Two blocks down, kids were standing around, too far away for me to find Sue. As I expected, Max wasn’t going to join the parade this year. He and Sam stood near the end of the corn line, a few places in front of Mitch and Karen. Jake took the corn cobs, peeled them, wrapped paper towel around the bottom, and handed them out. When Max came up for his, Jake said, “Hey.” Max raised one eyebrow and went on dipping his corn into the coffee can. He walked away without a word. Only a few years ago, he would have trailed us, wanting to show us a feather or a pebble he found on the ground, asking us to keep it for him in our pockets.

After all the people in the line had been served, Jake held out a corn cob, wrapped and buttered, but I said, “No, thanks. Maybe later. You go ahead and have that one.”

We stepped away from the grill toward the house behind the tent. Mitch and Karen were standing on the lawn, drinking beer from plastic cups and eating their corn. “I want to introduce you,” I said as Jake and I approached them. Everyone looked up as if in surprise. It was an awkward time for introductions--with beer cups, corn cobs, and greasy hands.

“Jake,” I said. “This is Mitch. And his friend Karen.”

The three of them held up their corn as if that were an agreed upon substitution for a hand-shake.

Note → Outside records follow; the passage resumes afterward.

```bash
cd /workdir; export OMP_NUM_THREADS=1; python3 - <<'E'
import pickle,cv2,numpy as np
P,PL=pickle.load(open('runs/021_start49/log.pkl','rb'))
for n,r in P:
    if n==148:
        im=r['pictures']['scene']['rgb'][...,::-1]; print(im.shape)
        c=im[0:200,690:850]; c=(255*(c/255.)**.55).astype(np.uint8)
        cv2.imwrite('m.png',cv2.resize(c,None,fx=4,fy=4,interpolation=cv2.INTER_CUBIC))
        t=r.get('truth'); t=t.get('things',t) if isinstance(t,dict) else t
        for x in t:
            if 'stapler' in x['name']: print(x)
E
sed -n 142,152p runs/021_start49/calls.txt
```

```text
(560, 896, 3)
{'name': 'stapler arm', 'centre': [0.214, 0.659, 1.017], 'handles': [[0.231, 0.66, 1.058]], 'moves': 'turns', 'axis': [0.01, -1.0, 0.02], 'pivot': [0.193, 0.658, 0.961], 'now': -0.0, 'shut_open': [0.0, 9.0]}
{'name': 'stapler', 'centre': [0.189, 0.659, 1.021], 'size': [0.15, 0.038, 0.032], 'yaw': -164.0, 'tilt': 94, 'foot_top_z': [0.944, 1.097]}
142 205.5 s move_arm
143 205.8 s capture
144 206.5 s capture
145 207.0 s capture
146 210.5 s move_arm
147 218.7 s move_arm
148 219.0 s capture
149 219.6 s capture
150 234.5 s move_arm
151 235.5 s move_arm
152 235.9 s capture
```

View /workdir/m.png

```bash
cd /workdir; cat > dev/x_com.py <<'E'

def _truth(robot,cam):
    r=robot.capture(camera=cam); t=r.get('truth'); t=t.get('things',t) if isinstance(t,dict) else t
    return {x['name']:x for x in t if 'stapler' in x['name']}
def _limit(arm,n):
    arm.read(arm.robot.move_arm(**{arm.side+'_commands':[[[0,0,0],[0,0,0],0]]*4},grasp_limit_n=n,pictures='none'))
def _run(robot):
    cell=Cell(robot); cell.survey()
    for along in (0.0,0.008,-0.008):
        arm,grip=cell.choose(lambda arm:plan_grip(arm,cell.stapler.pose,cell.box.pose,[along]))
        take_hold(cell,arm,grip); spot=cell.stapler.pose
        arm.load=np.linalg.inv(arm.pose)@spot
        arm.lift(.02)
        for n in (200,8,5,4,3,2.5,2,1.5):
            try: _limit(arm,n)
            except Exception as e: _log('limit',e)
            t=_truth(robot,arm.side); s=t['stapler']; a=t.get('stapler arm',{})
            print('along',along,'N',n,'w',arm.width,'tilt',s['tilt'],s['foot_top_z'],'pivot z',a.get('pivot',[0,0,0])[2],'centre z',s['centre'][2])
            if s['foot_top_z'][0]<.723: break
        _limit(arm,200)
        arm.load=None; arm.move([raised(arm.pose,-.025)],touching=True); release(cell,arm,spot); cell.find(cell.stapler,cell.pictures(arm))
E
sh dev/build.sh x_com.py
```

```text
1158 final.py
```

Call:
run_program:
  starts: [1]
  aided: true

“And this is my husband Jake,” I added. The two men continued to nod. “I went to college with Mitch,” I said to Jake.

“Oh,” he said, and from the way something changed in his eyes, I knew he was remembering what I’d told him about my sister’s old boyfriend. Jake was too tactful to say, “So you’re that Mitch,” or “You’re the weather guy,” though I knew he was thinking these things. When Mitch looked away, distracted by a yellow jacket hovering near his wrist, Jake touched my elbow with his. I glanced sideways and caught the corner of his mouth, slightly turned up. My mouth turned up a little, too. It was like telepathy. I only had to think to him: “Yeah, that’s the guy.”

Out loud, I said, “Karen’s good friends with the couple who moved into the neighborhood.” I pointed to the green split-level behind us and said, “This house, right?”

“Yeah,” Karen nodded. She was eating her corn in even, skinny rows--two rows at a time all the way from the tip to the stem, then back at the tip to start over. “My girlfriend’s boyfriend, he’s in a band called the Big Noise. Ever heard of them? They play a lot on the east side.”

Jake and I shook our heads. We hadn’t gone out to hear bands in bars for years.

“They’re pretty well-known,” Karen said. “They’ve agreed to play at the wedding.”

“The wedding,” I repeated.

“Ours,” Mitch said. “Karen and I are getting married.”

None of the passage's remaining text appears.